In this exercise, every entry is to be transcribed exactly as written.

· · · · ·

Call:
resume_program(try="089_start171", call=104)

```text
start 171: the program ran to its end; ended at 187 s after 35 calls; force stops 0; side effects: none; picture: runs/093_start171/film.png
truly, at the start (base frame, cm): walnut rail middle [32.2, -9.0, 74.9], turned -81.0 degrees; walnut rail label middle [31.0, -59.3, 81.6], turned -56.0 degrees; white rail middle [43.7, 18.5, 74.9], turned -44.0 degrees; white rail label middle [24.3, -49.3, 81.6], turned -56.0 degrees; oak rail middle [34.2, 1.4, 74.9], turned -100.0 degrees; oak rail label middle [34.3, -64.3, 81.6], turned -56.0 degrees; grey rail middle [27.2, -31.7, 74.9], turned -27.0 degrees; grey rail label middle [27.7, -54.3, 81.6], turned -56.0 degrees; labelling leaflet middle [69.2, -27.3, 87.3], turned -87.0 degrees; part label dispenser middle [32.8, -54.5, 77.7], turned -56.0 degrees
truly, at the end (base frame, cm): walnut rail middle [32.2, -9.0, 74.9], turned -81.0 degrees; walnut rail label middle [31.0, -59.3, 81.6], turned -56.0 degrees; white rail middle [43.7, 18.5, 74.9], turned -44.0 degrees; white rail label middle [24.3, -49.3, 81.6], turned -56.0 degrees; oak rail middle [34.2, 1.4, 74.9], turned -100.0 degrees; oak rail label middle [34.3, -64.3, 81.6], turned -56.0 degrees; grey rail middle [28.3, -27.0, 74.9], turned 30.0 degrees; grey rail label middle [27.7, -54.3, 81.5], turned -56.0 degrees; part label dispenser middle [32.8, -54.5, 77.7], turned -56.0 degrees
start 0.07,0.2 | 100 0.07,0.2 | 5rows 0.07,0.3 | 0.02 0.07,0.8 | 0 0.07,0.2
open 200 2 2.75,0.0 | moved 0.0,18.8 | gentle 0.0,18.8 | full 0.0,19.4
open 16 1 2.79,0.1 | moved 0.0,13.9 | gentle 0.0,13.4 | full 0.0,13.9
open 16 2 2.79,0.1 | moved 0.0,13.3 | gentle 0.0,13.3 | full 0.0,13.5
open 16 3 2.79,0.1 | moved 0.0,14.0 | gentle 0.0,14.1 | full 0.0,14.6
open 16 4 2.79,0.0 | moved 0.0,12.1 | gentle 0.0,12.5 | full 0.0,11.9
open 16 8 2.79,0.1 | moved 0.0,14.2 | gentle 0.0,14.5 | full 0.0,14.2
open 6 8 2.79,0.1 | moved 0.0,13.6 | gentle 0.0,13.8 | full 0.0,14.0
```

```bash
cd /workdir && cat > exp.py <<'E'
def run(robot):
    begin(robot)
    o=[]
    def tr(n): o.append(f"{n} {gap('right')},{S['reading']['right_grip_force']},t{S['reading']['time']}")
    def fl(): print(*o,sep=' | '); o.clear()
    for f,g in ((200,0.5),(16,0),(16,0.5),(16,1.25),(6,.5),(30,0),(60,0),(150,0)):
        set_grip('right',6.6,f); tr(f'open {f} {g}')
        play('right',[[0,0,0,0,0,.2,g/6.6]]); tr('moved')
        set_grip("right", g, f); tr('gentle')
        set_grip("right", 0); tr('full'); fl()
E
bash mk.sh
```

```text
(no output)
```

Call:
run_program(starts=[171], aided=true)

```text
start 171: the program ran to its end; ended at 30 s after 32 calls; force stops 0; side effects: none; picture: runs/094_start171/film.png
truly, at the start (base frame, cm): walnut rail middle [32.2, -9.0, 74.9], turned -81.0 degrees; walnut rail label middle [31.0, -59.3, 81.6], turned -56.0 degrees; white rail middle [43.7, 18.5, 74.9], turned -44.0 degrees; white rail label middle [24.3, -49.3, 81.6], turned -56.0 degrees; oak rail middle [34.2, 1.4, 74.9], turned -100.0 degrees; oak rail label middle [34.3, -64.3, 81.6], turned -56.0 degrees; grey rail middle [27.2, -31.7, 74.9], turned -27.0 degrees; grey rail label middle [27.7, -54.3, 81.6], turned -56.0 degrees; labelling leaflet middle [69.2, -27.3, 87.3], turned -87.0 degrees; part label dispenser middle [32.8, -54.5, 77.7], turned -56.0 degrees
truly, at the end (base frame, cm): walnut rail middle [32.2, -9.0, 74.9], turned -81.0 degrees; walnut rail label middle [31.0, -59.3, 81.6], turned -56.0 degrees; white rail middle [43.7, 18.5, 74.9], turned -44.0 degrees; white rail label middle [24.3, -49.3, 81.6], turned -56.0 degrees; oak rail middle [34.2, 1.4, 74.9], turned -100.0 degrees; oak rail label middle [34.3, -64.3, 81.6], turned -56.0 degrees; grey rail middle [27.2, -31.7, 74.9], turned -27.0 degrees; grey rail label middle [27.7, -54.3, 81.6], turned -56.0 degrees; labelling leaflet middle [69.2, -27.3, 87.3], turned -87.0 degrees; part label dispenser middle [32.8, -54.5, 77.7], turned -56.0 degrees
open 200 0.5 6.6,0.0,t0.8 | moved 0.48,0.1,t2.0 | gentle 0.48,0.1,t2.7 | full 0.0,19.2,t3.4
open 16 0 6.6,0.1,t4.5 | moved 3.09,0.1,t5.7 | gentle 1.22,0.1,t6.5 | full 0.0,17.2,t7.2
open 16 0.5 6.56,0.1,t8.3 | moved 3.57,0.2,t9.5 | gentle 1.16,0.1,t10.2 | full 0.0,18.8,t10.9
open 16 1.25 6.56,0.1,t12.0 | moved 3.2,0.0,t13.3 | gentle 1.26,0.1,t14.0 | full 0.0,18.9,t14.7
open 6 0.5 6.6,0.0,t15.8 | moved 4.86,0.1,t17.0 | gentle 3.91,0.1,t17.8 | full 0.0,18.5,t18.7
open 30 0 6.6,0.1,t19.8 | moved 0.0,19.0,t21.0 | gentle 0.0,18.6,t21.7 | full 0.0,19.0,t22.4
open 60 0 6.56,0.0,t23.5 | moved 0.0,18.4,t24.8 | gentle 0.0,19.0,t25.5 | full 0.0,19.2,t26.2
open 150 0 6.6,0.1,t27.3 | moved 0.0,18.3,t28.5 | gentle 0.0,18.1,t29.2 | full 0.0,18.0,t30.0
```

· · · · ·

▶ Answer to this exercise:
Call:
resume_program(try="089_start171", call=104)

```text
start 171: the program ran to its end; ended at 187 s after 35 calls; force stops 0; side effects: none; picture: runs/093_start171/film.png
truly, at the start (base frame, cm): walnut rail middle [32.2, -9.0, 74.9], turned -81.0 degrees; walnut rail label middle [31.0, -59.3, 81.6], turned -56.0 degrees; white rail middle [43.7, 18.5, 74.9], turned -44.0 degrees; white rail label middle [24.3, -49.3, 81.6], turned -56.0 degrees; oak rail middle [34.2, 1.4, 74.9], turned -100.0 degrees; oak rail label middle [34.3, -64.3, 81.6], turned -56.0 degrees; grey rail middle [27.2, -31.7, 74.9], turned -27.0 degrees; grey rail label middle [27.7, -54.3, 81.6], turned -56.0 degrees; labelling leaflet middle [69.2, -27.3, 87.3], turned -87.0 degrees; part label dispenser middle [32.8, -54.5, 77.7], turned -56.0 degrees
truly, at the end (base frame, cm): walnut rail middle [32.2, -9.0, 74.9], turned -81.0 degrees; walnut rail label middle [31.0, -59.3, 81.6], turned -56.0 degrees; white rail middle [43.7, 18.5, 74.9], turned -44.0 degrees; white rail label middle [24.3, -49.3, 81.6], turned -56.0 degrees; oak rail middle [34.2, 1.4, 74.9], turned -100.0 degrees; oak rail label middle [34.3, -64.3, 81.6], turned -56.0 degrees; grey rail middle [28.3, -27.0, 74.9], turned 30.0 degrees; grey rail label middle [27.7, -54.3, 81.5], turned -56.0 degrees; part label dispenser middle [32.8, -54.5, 77.7], turned -56.0 degrees
start 0.07,0.2 | 100 0.07,0.2 | 5rows 0.07,0.3 | 0.02 0.07,0.8 | 0 0.07,0.2
open 200 2 2.75,0.0 | moved 0.0,18.8 | gentle 0.0,18.8 | full 0.0,19.4
open 16 1 2.79,0.1 | moved 0.0,13.9 | gentle 0.0,13.4 | full 0.0,13.9
open 16 2 2.79,0.1 | moved 0.0,13.3 | gentle 0.0,13.3 | full 0.0,13.5
open 16 3 2.79,0.1 | moved 0.0,14.0 | gentle 0.0,14.1 | full 0.0,14.6
open 16 4 2.79,0.0 | moved 0.0,12.1 | gentle 0.0,12.5 | full 0.0,11.9
open 16 8 2.79,0.1 | moved 0.0,14.2 | gentle 0.0,14.5 | full 0.0,14.2
open 6 8 2.79,0.1 | moved 0.0,13.6 | gentle 0.0,13.8 | full 0.0,14.0
```

```bash
cd /workdir && cat > exp.py <<'E'
def run(robot):
    begin(robot)
    o=[]
    def tr(n): o.append(f"{n} {gap('right')},{S['reading']['right_grip_force']},t{S['reading']['time']}")
    def fl(): print(*o,sep=' | '); o.clear()
    for f,g in ((200,0.5),(16,0),(16,0.5),(16,1.25),(6,.5),(30,0),(60,0),(150,0)):
        set_grip('right',6.6,f); tr(f'open {f} {g}')
        play('right',[[0,0,0,0,0,.2,g/6.6]]); tr('moved')
        set_grip("right", g, f); tr('gentle')
        set_grip("right", 0); tr('full'); fl()
E
bash mk.sh
```

```text
(no output)
```

Call:
run_program(starts=[171], aided=true)

```text
start 171: the program ran to its end; ended at 30 s after 32 calls; force stops 0; side effects: none; picture: runs/094_start171/film.png
truly, at the start (base frame, cm): walnut rail middle [32.2, -9.0, 74.9], turned -81.0 degrees; walnut rail label middle [31.0, -59.3, 81.6], turned -56.0 degrees; white rail middle [43.7, 18.5, 74.9], turned -44.0 degrees; white rail label middle [24.3, -49.3, 81.6], turned -56.0 degrees; oak rail middle [34.2, 1.4, 74.9], turned -100.0 degrees; oak rail label middle [34.3, -64.3, 81.6], turned -56.0 degrees; grey rail middle [27.2, -31.7, 74.9], turned -27.0 degrees; grey rail label middle [27.7, -54.3, 81.6], turned -56.0 degrees; labelling leaflet middle [69.2, -27.3, 87.3], turned -87.0 degrees; part label dispenser middle [32.8, -54.5, 77.7], turned -56.0 degrees
truly, at the end (base frame, cm): walnut rail middle [32.2, -9.0, 74.9], turned -81.0 degrees; walnut rail label middle [31.0, -59.3, 81.6], turned -56.0 degrees; white rail middle [43.7, 18.5, 74.9], turned -44.0 degrees; white rail label middle [24.3, -49.3, 81.6], turned -56.0 degrees; oak rail middle [34.2, 1.4, 74.9], turned -100.0 degrees; oak rail label middle [34.3, -64.3, 81.6], turned -56.0 degrees; grey rail middle [27.2, -31.7, 74.9], turned -27.0 degrees; grey rail label middle [27.7, -54.3, 81.6], turned -56.0 degrees; labelling leaflet middle [69.2, -27.3, 87.3], turned -87.0 degrees; part label dispenser middle [32.8, -54.5, 77.7], turned -56.0 degrees
open 200 0.5 6.6,0.0,t0.8 | moved 0.48,0.1,t2.0 | gentle 0.48,0.1,t2.7 | full 0.0,19.2,t3.4
open 16 0 6.6,0.1,t4.5 | moved 3.09,0.1,t5.7 | gentle 1.22,0.1,t6.5 | full 0.0,17.2,t7.2
open 16 0.5 6.56,0.1,t8.3 | moved 3.57,0.2,t9.5 | gentle 1.16,0.1,t10.2 | full 0.0,18.8,t10.9
open 16 1.25 6.56,0.1,t12.0 | moved 3.2,0.0,t13.3 | gentle 1.26,0.1,t14.0 | full 0.0,18.9,t14.7
open 6 0.5 6.6,0.0,t15.8 | moved 4.86,0.1,t17.0 | gentle 3.91,0.1,t17.8 | full 0.0,18.5,t18.7
open 30 0 6.6,0.1,t19.8 | moved 0.0,19.0,t21.0 | gentle 0.0,18.6,t21.7 | full 0.0,19.0,t22.4
open 60 0 6.56,0.0,t23.5 | moved 0.0,18.4,t24.8 | gentle 0.0,19.0,t25.5 | full 0.0,19.2,t26.2
open 150 0 6.6,0.1,t27.3 | moved 0.0,18.3,t28.5 | gentle 0.0,18.1,t29.2 | full 0.0,18.0,t30.0
```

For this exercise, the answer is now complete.